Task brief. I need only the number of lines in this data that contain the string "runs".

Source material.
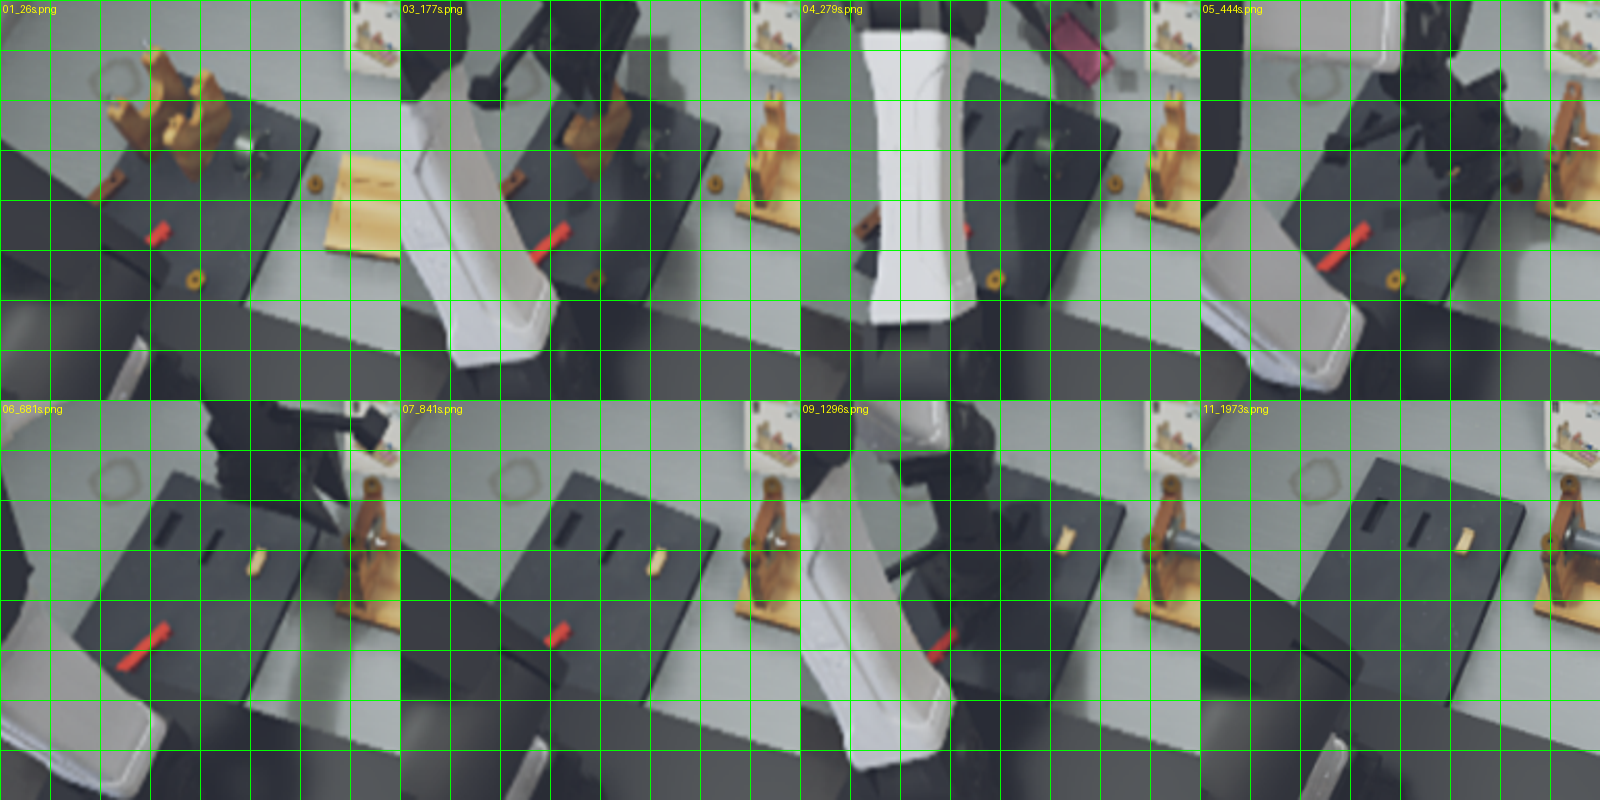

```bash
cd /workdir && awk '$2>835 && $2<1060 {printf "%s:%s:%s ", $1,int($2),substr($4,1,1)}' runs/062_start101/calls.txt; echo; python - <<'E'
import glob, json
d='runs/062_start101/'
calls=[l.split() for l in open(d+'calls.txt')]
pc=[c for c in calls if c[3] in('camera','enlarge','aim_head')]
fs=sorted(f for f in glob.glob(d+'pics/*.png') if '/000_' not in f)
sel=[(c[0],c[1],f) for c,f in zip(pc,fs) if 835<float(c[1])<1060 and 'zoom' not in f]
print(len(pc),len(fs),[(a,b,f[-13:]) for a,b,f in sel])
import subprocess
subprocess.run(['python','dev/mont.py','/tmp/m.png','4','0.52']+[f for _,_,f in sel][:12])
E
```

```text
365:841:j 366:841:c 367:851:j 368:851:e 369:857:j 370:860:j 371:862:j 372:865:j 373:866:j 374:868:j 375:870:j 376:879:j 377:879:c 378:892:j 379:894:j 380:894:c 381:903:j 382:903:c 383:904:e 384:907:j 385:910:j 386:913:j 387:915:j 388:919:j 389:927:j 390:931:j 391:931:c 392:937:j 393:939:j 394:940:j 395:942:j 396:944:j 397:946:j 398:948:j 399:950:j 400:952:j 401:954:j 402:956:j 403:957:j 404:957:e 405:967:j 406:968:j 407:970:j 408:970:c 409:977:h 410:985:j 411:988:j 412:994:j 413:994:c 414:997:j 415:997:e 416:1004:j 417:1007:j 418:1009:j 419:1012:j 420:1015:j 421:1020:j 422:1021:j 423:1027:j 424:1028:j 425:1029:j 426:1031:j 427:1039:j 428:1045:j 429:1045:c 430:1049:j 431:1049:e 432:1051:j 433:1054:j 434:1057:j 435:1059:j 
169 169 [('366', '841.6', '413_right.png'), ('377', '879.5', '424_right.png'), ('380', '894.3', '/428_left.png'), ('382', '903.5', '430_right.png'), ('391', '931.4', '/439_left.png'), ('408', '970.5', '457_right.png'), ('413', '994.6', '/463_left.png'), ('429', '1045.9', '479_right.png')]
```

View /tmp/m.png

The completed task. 2